基本的には、原因を除去することが重要です。鼻や喉に炎症を起こしている原因を突き止め、対策や生活環境の改善を試みます。病院では、副鼻腔(びくう)炎などほかの病気が関係している場合は、そちらの治療も行うことになるでしょう。症状が強い場合は薬物治療が行われ、喉の炎症を抑える内服薬やうがい薬、鼻水や鼻詰まりを和らげる薬などが処方されます。

3-4.薬について

治療薬は症状に合わせて処方されます。炎症を抑える消炎剤をはじめ、痰(たん)の切れをよくする薬、細菌やウイルスに対する抗生物質などが主です。鼻水や鼻詰まり、くしゃみなどの症状が強いときは、抗ヒスタミン薬や点鼻血管収縮薬などを短期間使用することもあります。

3-5.手術について

扁桃(へんとう)腺炎も上気道炎として扱われるため、上記のような治療法で症状が改善しない場合は、扁桃(へんとう)腺の手術が必要になることもあるでしょう。手術方法としては、メスを使って扁桃(へんとう)腺を切除する方法以外にも、組織を焼き取る方法や超音波振動を使った方法などがあり、症状や病院によって異なります。しかし、慢性上気道炎の治療で手術を行うケースはまれであり、多くの場合はネブライザー治療によって完治するでしょう。ネブライザー治療とは、霧状の薬剤を鼻や口から吸入することによって、患部に直接薬を当てるものです。この方法によって鼻のとおりがよくなり、喉粘膜の炎症を鎮めることができます。

3-6.病院の選び方

慢性上気道炎は耳鼻科での治療になります。病院の選び方は、以下のポイントを参考にしてください。

  • 治療実績が豊富である
  • 通いやすい場所にある
  • 予防についても詳しく指導してくれる
  • 丁寧でスムーズな対応をしてくれる

3-7.注意点

鼻や喉の不快な症状が続いているとき、病院を受診するべきか迷う人は多いと思います。上気道炎は早めに対処することで症状の慢性化を防ぐことができるため、迷っている人はまず耳鼻科で相談してみましょう。ほかの疾患が原因になっている可能性もあります。自己判断せず、専門家に診てもらうのが一番です。

4.慢性上気道炎にかんするよくある質問

慢性上気道炎の症状について悩んでいる人が感じる疑問とその回答をまとめてみました。

4-1.冷気吸入性鼻炎とは何ですか?

A.「寒暖差アレルギー」とも呼ばれており、冷たく乾いた空気を吸うと鼻水やくしゃみなどの症状が現れます。寒暖差が激しくなる季節の変わり目などに発症する人が多いでしょう。

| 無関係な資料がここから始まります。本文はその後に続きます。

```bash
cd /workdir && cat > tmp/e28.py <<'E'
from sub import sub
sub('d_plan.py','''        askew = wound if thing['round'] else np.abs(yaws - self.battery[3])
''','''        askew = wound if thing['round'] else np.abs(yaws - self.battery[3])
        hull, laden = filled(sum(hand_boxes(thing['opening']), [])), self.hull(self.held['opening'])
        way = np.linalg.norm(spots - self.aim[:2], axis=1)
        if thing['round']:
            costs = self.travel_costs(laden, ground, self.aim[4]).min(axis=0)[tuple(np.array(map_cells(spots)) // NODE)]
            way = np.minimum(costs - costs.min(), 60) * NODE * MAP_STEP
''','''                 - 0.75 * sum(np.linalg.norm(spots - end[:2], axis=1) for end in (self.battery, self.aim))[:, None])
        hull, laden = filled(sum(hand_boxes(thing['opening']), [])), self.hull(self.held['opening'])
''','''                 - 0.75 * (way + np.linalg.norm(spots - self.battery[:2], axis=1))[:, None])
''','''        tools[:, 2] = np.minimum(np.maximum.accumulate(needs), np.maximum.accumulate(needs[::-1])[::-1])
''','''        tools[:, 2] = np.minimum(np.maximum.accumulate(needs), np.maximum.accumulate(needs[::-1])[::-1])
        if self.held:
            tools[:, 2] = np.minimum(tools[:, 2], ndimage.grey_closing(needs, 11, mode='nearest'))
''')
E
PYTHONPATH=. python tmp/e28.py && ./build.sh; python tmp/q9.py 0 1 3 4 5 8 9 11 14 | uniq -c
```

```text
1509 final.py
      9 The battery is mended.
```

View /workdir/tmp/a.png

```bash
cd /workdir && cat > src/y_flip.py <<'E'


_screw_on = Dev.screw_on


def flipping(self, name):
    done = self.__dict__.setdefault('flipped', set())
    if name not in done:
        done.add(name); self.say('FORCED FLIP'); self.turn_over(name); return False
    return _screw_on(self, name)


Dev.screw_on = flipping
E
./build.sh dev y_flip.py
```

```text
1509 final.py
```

4-2.PM2.5が慢性上気道炎の原因になることはありますか?

A.PM2.5が鼻や喉の粘膜に刺激を与え、炎症を起こすこともあります。飛来情報をしっかり確認し、多い時期は特に注意しましょう。

4-3.「咽頭」と「喉頭」の違いは何ですか?

A.鼻から食道につながる部分が「咽頭」、喉ぼとけがある部分が「喉頭」です。咽頭には扁桃(へんとう)やアデノイドなどの免疫器官があり、喉頭には「発声」「呼吸」「嚥下(えんげ)」の3つの働きがあります。

4-4.急性上気道炎だとどのくらいで自然に治りますか?

A.2~3日で症状のピークを迎え、約1週間で完全に症状がなくなることがほとんどです。まれに、2週間ほど症状が続くこともあります。

4-5.慢性上気道炎と診断されました。自宅で過ごす上での注意点は何ですか?

A.できるだけ安静に過ごし、バランスのよい食事と水分補給、室温・湿度の調節などに気を配ってください。外出から戻った後は必ず手洗いとうがいをしましょう。

まとめ

いかがでしたか? 慢性上気道炎の原因や治療法などをまとめてご紹介しました。鼻や喉の不快な症状がはじまると、風邪だと思って放置してしまう人も多いでしょう。しかし、放っておくと慢性上気道炎に発展し、長期間にわたって症状に悩まされることになる可能性もあります。そうなる前に症状を見極め、耳鼻科で適切な治療を受けるべきでしょう。ぜひこの記事を参考にして、早めに対処してください。